The Web 3.0 label was a bad idea. The people that have the most to gain from the Semantic Web right now are technical types, and I think most of us are suspicious of the Web 2.0 label.

The Semantic Web has an (undeserved) reputation for being vapor or hype, "Web 3.0" just exacerbates that.


An interesting article, but could they please have someone edit it before posting! Thats the most English errors I've ever read in a NY Times publication - in fact in any major newspaper.


Eh, I don't really expect the NYT to edit each and every blog posting on their site. Published articles from the print edition, sure -- but I'm willing to cut them some slack on blogs.


What specifically was wrong with it? I saw maybe two or three awkward sentences, but only because I was looking for them. He used the word "keiretsu" without explanation, which I find kind of pretentious, but then again, I did know what it meant, so it worked.

Or was it changed between when you saw it and when I saw it?


That those errors cannot be automatically detected and eliminated is actually relevant to the overhyped semantic web, no?

Maybe it is some sort of Andy Kaufman level joke.


> That those errors cannot be automatically detected and eliminated is actually relevant to the overhyped semantic web, no?

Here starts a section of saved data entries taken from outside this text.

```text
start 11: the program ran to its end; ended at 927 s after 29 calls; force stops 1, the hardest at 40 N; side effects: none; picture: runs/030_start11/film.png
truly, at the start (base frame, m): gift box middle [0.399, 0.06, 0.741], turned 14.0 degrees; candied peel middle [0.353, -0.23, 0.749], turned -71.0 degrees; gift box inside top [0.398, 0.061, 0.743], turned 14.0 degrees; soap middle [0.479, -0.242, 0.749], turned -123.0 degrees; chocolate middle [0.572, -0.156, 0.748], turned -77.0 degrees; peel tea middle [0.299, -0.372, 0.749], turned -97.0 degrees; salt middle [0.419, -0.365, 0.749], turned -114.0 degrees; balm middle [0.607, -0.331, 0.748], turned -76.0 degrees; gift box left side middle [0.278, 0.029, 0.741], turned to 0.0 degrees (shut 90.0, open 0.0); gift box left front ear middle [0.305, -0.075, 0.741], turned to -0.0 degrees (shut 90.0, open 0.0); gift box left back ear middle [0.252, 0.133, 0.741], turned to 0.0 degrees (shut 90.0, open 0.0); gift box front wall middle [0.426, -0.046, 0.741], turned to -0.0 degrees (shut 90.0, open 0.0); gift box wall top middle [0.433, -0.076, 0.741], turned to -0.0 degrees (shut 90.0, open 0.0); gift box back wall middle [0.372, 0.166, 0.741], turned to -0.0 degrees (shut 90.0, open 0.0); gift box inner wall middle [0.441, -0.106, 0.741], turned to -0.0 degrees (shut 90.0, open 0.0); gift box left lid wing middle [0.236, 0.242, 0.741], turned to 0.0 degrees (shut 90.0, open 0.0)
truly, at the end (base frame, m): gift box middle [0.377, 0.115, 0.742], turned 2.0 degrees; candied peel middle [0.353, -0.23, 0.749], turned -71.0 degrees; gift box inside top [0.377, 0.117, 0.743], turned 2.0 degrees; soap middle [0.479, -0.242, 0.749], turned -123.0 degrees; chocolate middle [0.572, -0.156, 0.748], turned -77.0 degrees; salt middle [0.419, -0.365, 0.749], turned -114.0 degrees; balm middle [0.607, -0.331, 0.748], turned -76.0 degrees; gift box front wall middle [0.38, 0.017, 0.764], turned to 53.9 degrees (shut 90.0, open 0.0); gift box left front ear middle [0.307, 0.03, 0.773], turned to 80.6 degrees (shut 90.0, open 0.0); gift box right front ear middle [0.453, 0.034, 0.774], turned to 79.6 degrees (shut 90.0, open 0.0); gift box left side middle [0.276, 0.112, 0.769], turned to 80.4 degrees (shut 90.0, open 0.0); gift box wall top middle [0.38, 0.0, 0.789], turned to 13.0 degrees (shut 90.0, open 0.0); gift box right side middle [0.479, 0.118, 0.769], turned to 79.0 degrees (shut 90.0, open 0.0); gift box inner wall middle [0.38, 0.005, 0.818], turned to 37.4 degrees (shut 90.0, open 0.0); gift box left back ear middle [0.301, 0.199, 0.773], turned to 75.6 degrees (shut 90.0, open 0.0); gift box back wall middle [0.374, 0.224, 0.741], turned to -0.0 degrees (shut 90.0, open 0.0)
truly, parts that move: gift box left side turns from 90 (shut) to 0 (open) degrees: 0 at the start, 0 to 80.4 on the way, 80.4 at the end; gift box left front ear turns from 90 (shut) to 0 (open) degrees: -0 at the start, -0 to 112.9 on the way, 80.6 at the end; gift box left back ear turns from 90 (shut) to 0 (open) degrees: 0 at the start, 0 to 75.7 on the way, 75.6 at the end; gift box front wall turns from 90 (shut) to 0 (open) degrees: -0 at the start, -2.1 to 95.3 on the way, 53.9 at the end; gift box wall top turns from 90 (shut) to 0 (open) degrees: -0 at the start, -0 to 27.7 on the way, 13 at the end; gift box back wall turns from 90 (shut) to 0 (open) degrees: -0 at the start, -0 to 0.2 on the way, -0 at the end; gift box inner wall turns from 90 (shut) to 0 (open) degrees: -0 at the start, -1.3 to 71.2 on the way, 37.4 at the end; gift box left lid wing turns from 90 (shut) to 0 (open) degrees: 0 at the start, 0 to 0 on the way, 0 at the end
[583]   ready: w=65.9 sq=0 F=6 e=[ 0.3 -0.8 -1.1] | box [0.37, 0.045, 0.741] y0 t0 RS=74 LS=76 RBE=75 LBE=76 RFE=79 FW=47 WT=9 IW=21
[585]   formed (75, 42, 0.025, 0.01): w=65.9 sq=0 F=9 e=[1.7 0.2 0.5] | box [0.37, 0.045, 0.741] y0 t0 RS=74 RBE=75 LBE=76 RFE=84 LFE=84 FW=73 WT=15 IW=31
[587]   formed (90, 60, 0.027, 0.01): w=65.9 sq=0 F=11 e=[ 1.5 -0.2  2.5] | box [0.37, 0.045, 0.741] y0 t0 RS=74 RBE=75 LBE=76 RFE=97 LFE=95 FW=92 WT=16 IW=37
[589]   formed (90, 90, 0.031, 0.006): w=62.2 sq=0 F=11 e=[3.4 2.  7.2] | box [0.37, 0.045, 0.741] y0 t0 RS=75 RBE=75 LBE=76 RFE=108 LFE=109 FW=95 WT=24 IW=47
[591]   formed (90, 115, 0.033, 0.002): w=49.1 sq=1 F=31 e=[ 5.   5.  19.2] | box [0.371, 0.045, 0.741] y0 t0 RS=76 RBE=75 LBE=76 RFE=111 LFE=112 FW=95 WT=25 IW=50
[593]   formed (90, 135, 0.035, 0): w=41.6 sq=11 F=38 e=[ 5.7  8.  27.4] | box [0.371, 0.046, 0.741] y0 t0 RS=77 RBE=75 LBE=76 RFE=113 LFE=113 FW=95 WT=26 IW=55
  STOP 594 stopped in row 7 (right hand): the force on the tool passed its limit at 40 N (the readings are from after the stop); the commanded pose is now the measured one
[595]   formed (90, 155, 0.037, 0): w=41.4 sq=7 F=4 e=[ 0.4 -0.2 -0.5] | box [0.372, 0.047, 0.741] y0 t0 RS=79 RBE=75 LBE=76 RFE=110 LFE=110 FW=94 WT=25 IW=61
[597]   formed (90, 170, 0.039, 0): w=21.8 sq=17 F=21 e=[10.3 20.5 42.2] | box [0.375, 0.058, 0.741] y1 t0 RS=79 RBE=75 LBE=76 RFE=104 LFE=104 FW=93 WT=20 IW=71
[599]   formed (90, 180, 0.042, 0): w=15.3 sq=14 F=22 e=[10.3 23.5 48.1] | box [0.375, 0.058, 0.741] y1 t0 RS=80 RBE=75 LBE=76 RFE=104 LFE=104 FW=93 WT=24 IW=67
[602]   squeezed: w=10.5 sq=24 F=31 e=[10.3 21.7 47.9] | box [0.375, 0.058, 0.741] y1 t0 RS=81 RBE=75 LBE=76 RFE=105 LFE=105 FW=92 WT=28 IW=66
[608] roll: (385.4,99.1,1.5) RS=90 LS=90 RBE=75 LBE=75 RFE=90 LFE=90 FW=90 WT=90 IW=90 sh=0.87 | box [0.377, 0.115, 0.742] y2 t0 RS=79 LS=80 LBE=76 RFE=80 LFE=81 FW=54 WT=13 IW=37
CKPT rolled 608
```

No. That would require your computer to understand sentences meant for humans; the whole point of the Semantic Web is that it's machine-readable.


If you could make it understand sentences meant for humans, it would be machine-readable!

This was the topic of my degree thesis, but I gave up on it (far too complex to parse everything, and finding useful applications is difficult).

In fact, I think the Semantic Web has application problems. They say things like auctions, but I don't see what's wrong with SQL for those.

And if you used Google to search the web for millions of currently-listed auctions on webpages in XML format, you'd have a difficult time trying to find what you want.


> They say things like auctions, but I don't see what's wrong with SQL for those.

For local data sets, SQL's great. For remote, centralized data sets you can use something similar.

But once you want to combine data sets spread out over several sites (say, combining IMDB with local movie listings) you need to express that data in a format with globally unique identifiers and distributed extensibility. That's RDF. You can still have a nice query language, see SPARQL (which is much nicer than SQL, IMO).

> And if you used Google to search the web for millions of currently-listed auctions on webpages in XML format, you'd have a difficult time trying to find what you want.

Sure, if you're just doing full-text search like Google does. Of course, the point of having machine-readable data is that you're not limited to full-text search.


Submarine?


If it is, its not very subtle ;) So probably not.